Tribuna

Francisco Núñez roldán

Tiempos barrocos

Siguiendo el consejo de Braudel habrá que ir más allá de los hechos, evitando su simplificación, separando lo efímero de lo permanente

Tiempos barrocos

Tiempos barrocos

Frente a la historia explicada como una sucesión de acontecimientos aislados, Fernand Braudel propuso el término larga duración para referirse a las realidades que el tiempo tarda enormemente en desgastar y transformar. Estructuras aparentemente inmutables. Al historiador que observa el presente entre inquieto y curioso porque distingue entre esos tiempos históricos cortos y largos, le preocupa el futuro, aunque él ya no lo tenga. Sabe muy bien, no solo por su edad avanzada, que los cambios históricos visibles son, como las olas del mar, superficiales, cuando lo fundamental está en las corrientes profundas del océano ajenas a la mirada del hombre. Así pues, siguiendo el consejo de Braudel, habrá que ir más allá de los hechos, evitando su simplificación, separando lo efímero de lo permanente. Sin olvidar que ciertas realidades que creíamos eternas acaban desapareciendo. No hay nada sólido.

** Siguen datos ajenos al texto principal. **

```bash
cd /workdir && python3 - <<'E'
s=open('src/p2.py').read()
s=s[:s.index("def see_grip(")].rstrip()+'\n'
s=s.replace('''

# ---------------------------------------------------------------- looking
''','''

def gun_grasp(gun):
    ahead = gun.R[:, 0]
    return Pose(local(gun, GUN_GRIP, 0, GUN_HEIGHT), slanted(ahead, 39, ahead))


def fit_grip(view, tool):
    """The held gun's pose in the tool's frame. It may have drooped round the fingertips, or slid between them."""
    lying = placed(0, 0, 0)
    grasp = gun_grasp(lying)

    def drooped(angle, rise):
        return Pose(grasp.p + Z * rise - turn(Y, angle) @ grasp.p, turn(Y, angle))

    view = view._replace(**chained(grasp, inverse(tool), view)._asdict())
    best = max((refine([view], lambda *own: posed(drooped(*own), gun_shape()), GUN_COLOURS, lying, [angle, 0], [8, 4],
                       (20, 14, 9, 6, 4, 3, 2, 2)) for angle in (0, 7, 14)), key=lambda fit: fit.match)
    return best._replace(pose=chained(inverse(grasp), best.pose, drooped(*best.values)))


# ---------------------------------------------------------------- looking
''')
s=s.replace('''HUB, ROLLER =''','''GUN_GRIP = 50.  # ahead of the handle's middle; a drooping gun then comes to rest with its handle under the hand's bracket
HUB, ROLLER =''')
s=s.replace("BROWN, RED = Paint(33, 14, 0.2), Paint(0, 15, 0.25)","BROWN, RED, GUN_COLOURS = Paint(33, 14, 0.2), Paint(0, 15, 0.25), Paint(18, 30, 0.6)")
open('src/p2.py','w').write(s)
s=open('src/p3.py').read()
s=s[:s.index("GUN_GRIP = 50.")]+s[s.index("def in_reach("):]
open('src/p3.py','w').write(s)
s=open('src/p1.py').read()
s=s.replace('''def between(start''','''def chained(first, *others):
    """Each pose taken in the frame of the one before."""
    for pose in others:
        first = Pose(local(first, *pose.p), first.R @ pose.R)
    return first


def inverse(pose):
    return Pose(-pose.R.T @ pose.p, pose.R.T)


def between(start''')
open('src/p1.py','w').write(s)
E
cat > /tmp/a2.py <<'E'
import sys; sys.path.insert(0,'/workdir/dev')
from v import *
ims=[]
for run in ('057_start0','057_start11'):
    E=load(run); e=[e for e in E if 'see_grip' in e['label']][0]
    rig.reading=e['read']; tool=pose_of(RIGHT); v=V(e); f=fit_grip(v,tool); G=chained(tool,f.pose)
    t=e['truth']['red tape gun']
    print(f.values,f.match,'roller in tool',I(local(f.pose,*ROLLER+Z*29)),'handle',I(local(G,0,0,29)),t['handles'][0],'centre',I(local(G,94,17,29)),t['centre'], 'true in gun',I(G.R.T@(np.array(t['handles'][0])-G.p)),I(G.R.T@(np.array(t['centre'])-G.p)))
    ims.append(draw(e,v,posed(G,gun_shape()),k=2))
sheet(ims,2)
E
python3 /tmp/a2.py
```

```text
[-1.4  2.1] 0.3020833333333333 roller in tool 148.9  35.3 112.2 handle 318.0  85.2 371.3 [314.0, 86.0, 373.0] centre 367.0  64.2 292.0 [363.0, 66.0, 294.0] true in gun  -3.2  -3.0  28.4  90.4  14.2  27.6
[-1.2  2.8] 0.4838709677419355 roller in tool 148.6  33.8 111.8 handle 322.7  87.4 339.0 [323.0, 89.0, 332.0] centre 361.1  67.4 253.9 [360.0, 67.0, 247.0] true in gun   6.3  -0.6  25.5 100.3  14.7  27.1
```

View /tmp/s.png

Si hay un hecho histórico que se caracterice por su larga duración, por su consistencia e influencia sobre los demás acontecimientos, ese es la cultura en sus diferentes manifestaciones: mentalidades, valores sociales, sentimientos, doctrinas. Como sentenciosamente solía decir C. Alvarez Santaló, todo es cultura. Si volvemos la mirada al pasado, hallaremos una explicación. En La cultura del Barroco J.A. Maravall identificó los caracteres de esa cosmovisión genuina que sucedió a la del Renacimiento. Así como ésta representaba el orden, la proporción, la simetría, el equilibrio, la libertad, la autonomía individual, aquélla, producto de un tiempo de crisis y de pesimismo inspirado en las calamidades, infirió que el mundo era un confuso laberinto, un gran teatro, una lucha de opuestos. Avanzado el siglo XVII, tras las epidemias y la guerra de los Treinta Años “se observa por todas partes una existencia sombría”, un estado anímico de desencanto, de desilusión y melancolía, que da lugar al tópico de la locura del mundo. Es la expresión que más se repite en las obras de los intelectuales de la época apuntando a una suerte de locura social generalizada como imagen de todos los males. En 1600, González de Cellorigo se atrevió a denunciar que “no parece sino que se han querido reducir estos reinos a una república de hombres encantados que vivan fuera del orden natural”. Al intérprete genuino de ese estado de locura Cervantes le dará un nombre inmortal, don Quijote, que de sus lecturas caballerescas obtiene una versión idealista de las aventuras de sus antepasados y acaba distorsionando el pasado y el presente. Semejante coincidencia de pareceres testimonia la alerta sobre el cambio cultural al que asistían, impotentes para frenarlo. Más tarde será Quevedo quien avise sobre los delirios del mundo “que hoy parece estar furioso”. Una locura que el genial escritor vinculaba en La hora de todos con la desmesura de las aspiraciones sociales de las gentes, dispuestas a alterar el orden del mundo disponiéndolo al revés.

Laberinto, locura, desorden, desmesura, exceso, manipulación por parte del poder político de los comportamientos humanos. Tales fueron los dominios culturales del Barroco. Acaso llegó hasta nosotros en la corriente profunda de la historia una cultura del conflicto y de la polarización auspiciada por los gobiernos que cada vez intervienen más en la vida de los ciudadanos, controlándolos y dirigiéndolos, como ya hicieran las monarquías absolutas del siglo XVII. O la imposición de una moral ad hoc. O la difusión de una cultura de la evasión, el entretenimiento y la diversión de las masas que acabarán por hacer del mundo un inmenso parque infantil; una válvula de escape fabricada desde el poder. Simultáneamente, sufrimos lo que González-Cotta llama “la locura de la información en tiempo real” que nos impide digerirla pausada y críticamente. Y desde que apareció la prensa en el siglo XIX vivimos bajo la tiranía de las novedades. Todo aquel que cada mañana abre el periódico digital espera noticias nuevas, impactantes y escandalosas, como las consecuencias de las políticas de género o el apocalipsis climático. Exceso, relativismo y desmesura ocupan los informativos de la tele, el perverso y demoníaco emisor de los nuevos valores morales. Claudico ante tal estado de cosas y admito mi renuncia ascética, la que me hace proponer la necesidad de comprender el presente a partir del pasado, pero no para cambiarlo titánicamente, sino para sobrevivir el poco tiempo que me queda saliendo del laberinto con la ayuda de un Dios olvidado.